Please let me know where I'm going wrong.
You seem to have forgotten to give us something from which we could identify something wrong.
My first test would be to use Devel::Peek's Dump to check if I get what I need from Excel. Please provide the Dump of a variable that should contain Chinese chars.
| [reply] [d/l] |
Are you using strict? Did you enable warnings? Did you tell perl how to write Unicode characters to the text file? Does your text file viewer know how (i.e. in which encoding) perl wrote the unicode characters to the file?
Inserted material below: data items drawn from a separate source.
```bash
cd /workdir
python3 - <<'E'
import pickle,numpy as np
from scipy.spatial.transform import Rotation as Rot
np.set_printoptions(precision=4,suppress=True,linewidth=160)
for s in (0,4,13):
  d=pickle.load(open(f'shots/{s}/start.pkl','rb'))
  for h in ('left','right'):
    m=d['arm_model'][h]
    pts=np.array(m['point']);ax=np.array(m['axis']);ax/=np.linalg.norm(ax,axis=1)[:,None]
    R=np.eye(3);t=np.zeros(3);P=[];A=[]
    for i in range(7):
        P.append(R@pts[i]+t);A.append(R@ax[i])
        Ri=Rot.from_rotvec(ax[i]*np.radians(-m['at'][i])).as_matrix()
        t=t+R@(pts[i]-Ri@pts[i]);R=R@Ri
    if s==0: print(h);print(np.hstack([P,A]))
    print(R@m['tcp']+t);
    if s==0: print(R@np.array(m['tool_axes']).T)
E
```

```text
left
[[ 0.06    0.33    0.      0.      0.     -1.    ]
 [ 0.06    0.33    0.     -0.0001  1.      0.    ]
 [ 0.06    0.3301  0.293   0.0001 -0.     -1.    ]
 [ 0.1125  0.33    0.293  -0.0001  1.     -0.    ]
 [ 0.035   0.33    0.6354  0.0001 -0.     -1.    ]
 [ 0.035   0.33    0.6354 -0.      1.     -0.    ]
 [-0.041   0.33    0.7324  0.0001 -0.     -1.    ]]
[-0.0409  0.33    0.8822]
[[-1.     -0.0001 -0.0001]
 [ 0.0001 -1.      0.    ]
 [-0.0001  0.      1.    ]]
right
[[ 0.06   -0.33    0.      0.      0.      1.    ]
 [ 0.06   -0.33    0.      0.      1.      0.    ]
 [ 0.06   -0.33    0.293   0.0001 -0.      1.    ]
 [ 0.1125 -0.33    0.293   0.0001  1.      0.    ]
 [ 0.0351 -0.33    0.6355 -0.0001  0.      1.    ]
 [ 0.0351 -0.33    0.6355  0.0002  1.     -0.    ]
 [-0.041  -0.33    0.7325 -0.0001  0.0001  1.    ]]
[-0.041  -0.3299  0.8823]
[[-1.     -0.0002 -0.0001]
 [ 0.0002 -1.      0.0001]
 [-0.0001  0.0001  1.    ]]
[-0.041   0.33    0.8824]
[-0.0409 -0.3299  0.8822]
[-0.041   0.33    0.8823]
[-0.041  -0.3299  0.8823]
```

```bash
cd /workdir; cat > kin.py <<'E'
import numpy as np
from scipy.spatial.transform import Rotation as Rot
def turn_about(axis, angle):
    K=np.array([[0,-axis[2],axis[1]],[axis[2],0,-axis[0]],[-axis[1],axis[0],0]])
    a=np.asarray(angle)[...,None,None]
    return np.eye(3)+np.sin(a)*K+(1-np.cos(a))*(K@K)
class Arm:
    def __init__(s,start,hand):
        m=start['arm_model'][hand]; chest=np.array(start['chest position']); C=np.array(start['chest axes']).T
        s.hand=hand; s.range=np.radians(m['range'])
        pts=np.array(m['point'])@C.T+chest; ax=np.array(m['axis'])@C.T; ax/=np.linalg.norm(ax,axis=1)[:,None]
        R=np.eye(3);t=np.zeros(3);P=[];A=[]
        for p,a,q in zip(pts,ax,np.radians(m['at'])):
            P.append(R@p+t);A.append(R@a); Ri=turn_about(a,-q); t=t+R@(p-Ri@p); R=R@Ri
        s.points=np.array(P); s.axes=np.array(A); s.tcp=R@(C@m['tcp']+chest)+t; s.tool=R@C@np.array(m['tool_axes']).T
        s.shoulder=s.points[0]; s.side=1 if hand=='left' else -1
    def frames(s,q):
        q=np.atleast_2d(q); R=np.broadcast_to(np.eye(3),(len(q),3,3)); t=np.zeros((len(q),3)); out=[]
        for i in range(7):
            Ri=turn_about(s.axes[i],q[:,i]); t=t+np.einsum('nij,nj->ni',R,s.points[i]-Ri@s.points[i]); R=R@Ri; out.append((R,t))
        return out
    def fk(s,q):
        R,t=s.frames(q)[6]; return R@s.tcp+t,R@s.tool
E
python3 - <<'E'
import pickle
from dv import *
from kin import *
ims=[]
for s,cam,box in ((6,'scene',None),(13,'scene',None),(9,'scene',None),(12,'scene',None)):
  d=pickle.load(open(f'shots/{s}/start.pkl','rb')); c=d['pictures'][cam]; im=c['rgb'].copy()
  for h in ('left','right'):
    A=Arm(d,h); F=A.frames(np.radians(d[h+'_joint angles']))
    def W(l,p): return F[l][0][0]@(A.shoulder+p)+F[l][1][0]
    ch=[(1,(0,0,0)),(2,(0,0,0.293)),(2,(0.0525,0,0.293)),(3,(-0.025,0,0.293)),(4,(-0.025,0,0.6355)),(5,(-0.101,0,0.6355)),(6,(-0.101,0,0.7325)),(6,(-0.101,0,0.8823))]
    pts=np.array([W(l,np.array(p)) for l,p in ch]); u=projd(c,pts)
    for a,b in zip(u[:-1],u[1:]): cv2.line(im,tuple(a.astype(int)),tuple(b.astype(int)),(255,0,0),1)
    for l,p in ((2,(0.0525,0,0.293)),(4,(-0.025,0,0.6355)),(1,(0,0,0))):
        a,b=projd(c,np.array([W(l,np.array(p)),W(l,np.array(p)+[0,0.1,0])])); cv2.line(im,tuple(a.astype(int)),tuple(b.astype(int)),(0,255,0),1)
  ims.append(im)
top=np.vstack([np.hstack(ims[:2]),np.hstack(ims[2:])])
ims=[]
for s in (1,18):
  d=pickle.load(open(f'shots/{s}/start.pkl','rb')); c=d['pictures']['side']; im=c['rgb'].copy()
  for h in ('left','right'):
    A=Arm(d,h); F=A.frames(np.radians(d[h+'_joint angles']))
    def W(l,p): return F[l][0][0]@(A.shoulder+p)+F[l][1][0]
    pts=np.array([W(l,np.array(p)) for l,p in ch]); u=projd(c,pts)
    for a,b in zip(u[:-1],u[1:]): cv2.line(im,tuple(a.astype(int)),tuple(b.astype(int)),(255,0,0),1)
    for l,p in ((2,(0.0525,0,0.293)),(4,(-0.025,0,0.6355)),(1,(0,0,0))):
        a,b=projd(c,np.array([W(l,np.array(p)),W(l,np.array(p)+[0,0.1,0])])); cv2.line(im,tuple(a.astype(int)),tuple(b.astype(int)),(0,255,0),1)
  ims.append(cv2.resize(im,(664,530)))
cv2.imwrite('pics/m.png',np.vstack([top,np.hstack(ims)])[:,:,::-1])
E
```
What "excel convertor code from CPAN" did you use? (Tell us the URL!) And by the way: Show us the code, wrapped in CODE-tags.
Alexander
--
Today I will gladly share my knowledge and experience, for there are no sweeter words than "I told you so". ;-)
| [reply] |
Without any code to review, I would assume that the chinese characters are in UCS2 (UCS2-2BE) in excel and you're treating them like UTF-8 (or yikes ISO-8859-1) when outputting. Can you post *just* those snippets of the code that read the excel cell values?
| [reply] |
use Encode;
use Encode qw(encode decode);
binmode STDOUT, ':utf8';
print "Content-type: text/html; charset=utf-8\n\n";
open SOURCE, '<:encoding(utf8)',$sourcefile
or die "Cannot open source! $!\n";
open (TARGET, ">:encoding(utf8)", "$targetfile")
or die "Cannot open target file! $!\n";
print TARGET <<HTML;
<html lang="utf8">
<head>
<META HTTP-EQUIV="Content-Type" CONTENT="text/html; charset=utf8">
...
<form name="myform" method="POST" accept-encoding="UTF-8" accept-chars
+et="utf-8" action="$thisprogram">
...
HTML
foreach $line (@source) {
$line = decode("utf-8", $line);
Note that you may not need to do all of these at once. For example, if you already read the file in as UTF8, there is no need to decode each line of the file as UTF8 again. However, redundancy should have no side effects other than adding a little more bulk to your code.